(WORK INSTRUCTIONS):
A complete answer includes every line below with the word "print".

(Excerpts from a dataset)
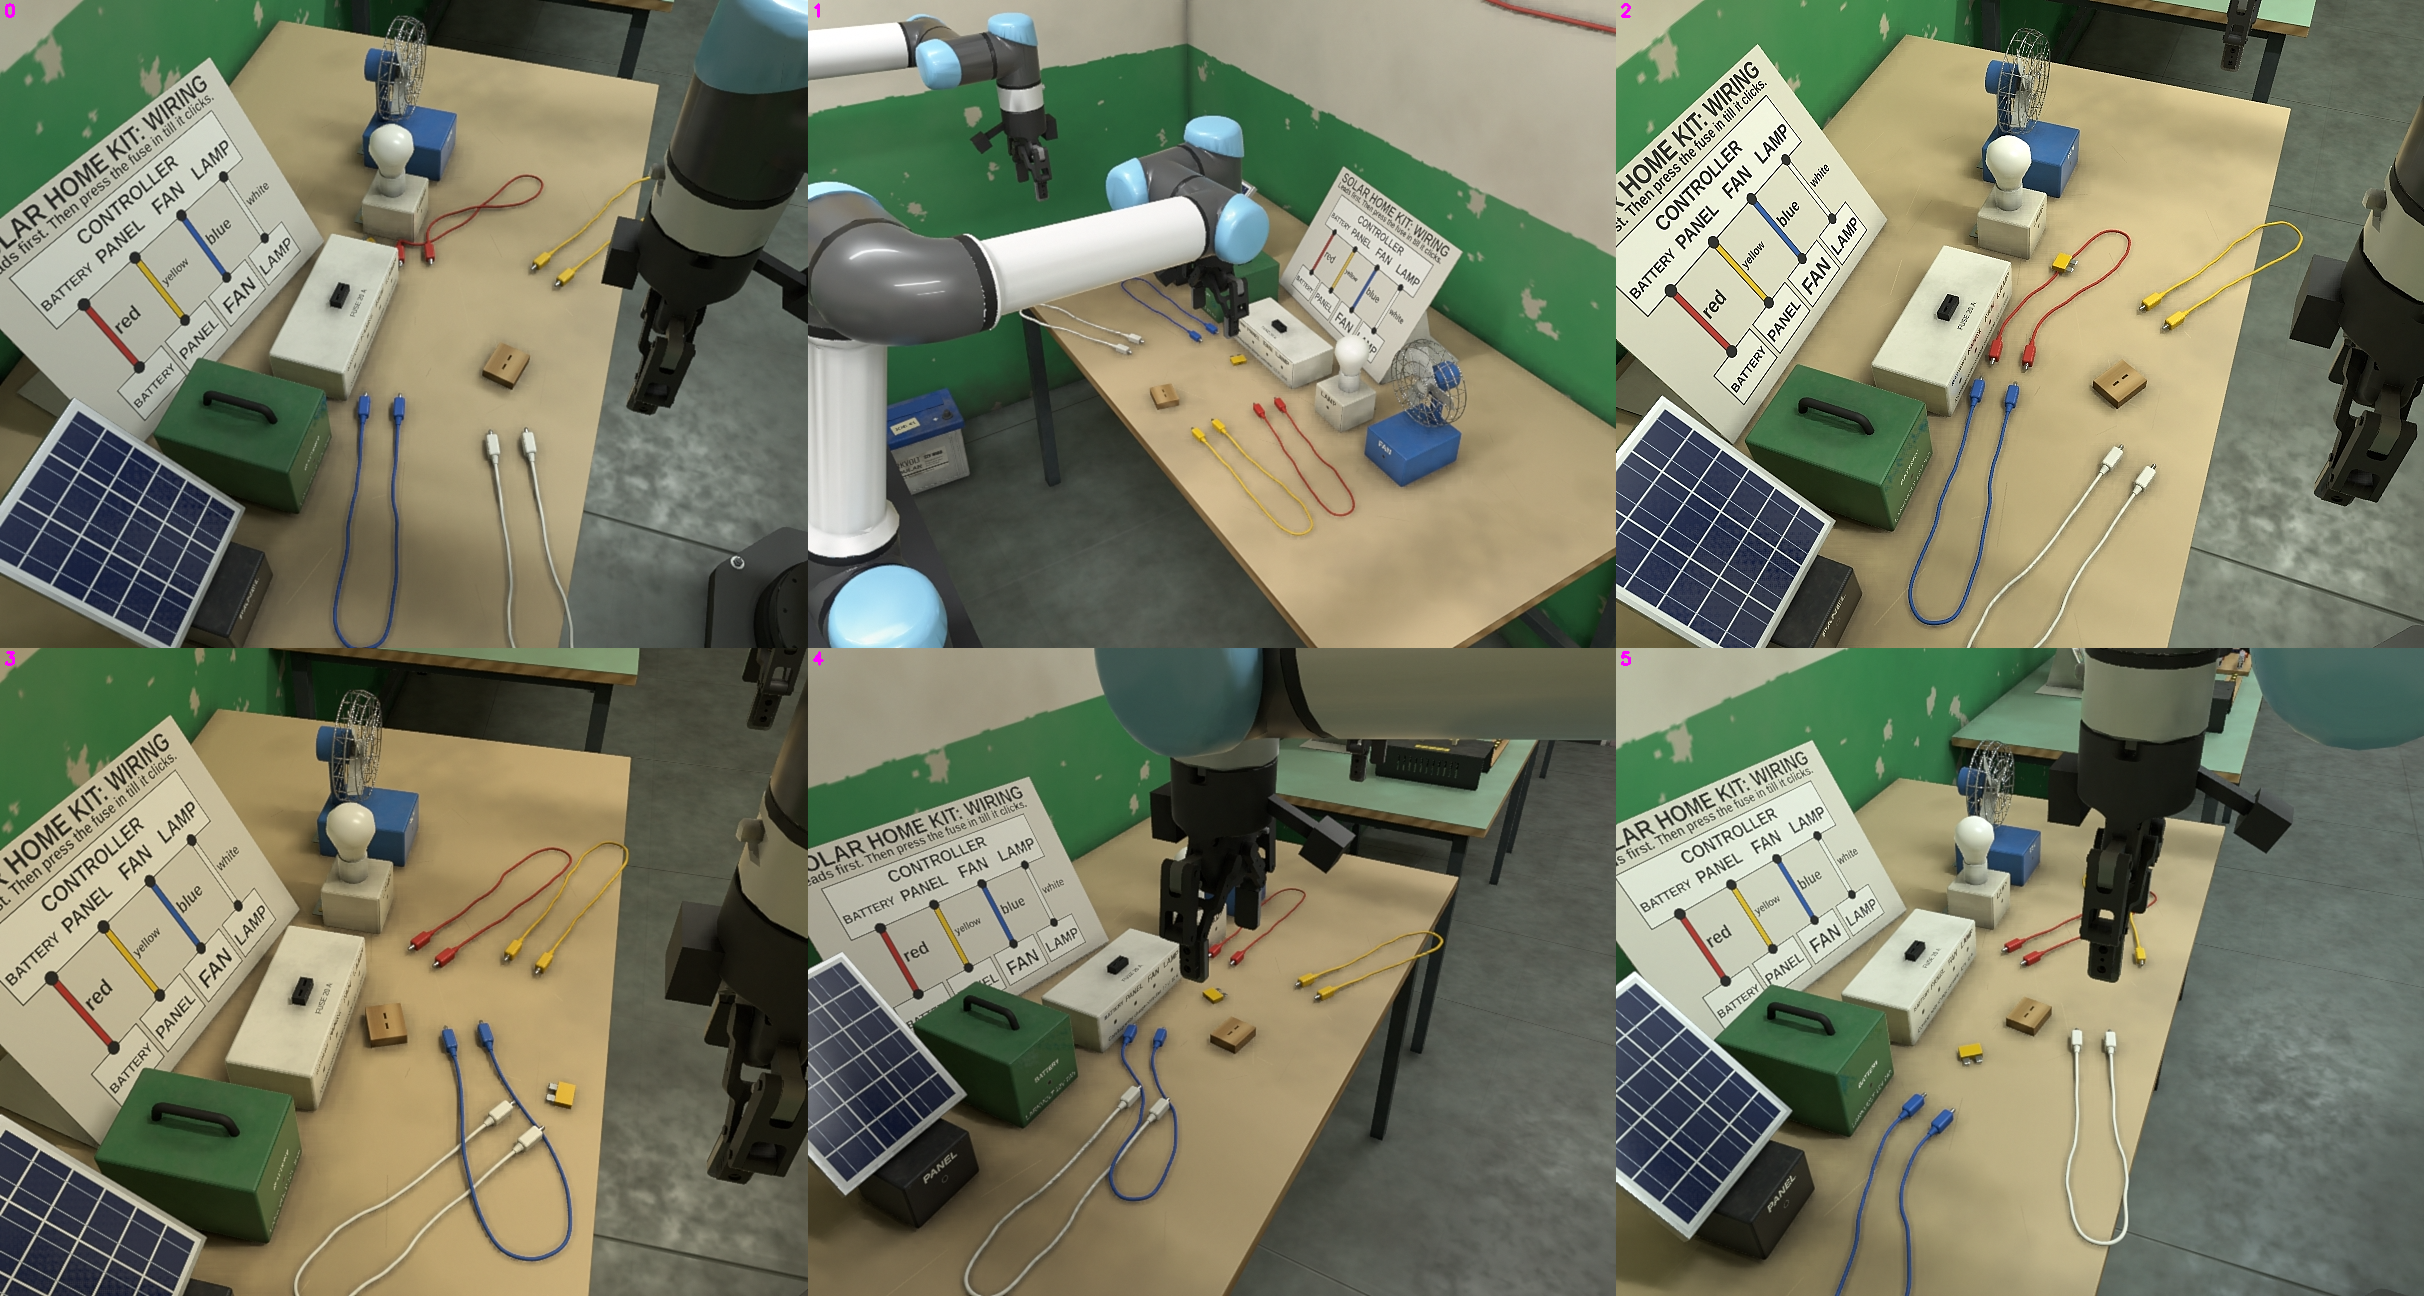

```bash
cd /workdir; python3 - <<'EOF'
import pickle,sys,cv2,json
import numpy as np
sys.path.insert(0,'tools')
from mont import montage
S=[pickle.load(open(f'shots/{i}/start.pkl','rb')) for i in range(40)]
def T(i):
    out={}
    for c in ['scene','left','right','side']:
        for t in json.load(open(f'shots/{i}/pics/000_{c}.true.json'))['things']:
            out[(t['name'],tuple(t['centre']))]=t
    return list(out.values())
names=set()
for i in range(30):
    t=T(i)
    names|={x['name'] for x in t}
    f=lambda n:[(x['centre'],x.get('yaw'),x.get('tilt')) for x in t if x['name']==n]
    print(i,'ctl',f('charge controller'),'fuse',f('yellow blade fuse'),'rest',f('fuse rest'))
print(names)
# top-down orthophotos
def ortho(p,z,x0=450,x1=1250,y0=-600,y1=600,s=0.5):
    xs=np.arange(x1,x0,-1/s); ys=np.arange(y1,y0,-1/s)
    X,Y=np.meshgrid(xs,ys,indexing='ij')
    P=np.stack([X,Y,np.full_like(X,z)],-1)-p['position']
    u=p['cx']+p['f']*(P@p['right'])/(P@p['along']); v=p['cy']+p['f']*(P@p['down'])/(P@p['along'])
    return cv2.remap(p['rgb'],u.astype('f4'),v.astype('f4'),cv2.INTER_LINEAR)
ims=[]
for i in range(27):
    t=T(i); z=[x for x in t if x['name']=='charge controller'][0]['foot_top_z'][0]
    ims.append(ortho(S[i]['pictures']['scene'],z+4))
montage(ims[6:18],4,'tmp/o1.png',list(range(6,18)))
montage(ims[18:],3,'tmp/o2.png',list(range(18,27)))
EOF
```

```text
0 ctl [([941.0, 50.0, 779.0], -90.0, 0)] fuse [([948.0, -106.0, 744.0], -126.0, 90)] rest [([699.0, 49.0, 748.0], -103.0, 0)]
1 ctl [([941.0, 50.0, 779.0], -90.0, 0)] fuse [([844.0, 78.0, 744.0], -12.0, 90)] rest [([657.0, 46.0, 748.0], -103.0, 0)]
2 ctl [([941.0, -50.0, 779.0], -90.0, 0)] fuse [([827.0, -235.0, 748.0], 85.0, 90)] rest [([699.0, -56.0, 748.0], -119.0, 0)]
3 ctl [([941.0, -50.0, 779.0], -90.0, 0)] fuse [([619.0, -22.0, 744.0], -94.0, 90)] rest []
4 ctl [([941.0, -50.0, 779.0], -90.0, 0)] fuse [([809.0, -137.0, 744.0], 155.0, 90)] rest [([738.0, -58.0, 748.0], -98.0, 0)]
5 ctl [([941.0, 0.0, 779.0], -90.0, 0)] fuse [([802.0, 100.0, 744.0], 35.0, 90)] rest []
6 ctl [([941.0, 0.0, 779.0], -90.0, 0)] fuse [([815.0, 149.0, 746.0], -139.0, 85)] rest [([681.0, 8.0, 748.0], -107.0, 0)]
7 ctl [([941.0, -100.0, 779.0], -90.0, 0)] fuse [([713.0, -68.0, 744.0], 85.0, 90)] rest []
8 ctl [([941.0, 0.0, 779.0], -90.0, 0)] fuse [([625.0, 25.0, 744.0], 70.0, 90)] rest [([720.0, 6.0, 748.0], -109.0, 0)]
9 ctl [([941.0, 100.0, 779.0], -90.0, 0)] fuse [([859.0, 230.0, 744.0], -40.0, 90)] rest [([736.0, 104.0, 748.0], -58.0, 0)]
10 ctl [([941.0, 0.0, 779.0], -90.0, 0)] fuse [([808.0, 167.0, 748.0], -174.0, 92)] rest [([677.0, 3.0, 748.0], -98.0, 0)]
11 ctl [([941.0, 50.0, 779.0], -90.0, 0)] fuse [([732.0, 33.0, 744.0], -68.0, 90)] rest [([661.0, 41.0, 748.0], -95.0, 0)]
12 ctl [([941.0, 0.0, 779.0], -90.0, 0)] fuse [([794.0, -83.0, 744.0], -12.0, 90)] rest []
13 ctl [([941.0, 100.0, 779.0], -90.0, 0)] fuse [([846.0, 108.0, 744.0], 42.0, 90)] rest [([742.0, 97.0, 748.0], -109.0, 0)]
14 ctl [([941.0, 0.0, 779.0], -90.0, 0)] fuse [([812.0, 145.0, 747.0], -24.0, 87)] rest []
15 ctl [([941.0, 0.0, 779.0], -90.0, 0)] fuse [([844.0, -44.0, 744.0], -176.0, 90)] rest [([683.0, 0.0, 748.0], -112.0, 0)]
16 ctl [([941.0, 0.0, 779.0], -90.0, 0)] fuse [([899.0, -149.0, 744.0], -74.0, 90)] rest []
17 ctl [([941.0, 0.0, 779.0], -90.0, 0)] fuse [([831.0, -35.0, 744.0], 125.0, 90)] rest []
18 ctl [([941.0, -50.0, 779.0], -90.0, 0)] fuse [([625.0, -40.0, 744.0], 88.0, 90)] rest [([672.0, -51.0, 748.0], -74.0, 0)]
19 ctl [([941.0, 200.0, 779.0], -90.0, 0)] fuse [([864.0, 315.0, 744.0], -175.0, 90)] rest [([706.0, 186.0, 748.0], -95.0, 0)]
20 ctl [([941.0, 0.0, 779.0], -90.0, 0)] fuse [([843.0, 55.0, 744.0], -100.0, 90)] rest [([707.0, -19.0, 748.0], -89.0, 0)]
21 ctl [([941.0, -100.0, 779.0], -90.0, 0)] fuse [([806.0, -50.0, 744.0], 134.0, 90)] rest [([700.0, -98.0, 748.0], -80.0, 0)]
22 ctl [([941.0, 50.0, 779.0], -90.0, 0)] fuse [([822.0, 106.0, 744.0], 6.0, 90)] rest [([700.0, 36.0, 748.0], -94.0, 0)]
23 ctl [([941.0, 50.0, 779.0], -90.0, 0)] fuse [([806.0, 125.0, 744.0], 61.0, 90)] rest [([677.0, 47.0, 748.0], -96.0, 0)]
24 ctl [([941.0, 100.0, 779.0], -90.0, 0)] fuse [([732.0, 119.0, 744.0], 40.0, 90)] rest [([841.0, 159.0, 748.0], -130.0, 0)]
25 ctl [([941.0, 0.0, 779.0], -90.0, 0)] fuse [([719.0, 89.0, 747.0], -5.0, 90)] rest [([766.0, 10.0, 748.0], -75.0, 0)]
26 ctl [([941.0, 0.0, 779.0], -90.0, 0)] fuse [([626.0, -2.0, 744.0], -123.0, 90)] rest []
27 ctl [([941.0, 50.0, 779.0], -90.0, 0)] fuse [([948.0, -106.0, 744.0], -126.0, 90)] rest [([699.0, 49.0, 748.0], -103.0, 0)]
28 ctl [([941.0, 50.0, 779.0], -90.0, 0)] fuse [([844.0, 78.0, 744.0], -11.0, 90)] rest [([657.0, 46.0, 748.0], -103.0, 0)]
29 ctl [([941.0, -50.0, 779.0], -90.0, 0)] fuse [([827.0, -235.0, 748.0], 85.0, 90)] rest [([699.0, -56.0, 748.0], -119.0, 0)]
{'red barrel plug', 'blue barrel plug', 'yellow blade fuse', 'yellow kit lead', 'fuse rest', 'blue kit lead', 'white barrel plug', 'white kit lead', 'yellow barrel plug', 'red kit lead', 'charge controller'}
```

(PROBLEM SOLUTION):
    print(i,'ctl',f('charge controller'),'fuse',f('yellow blade fuse'),'rest',f('fuse rest'))
print(names)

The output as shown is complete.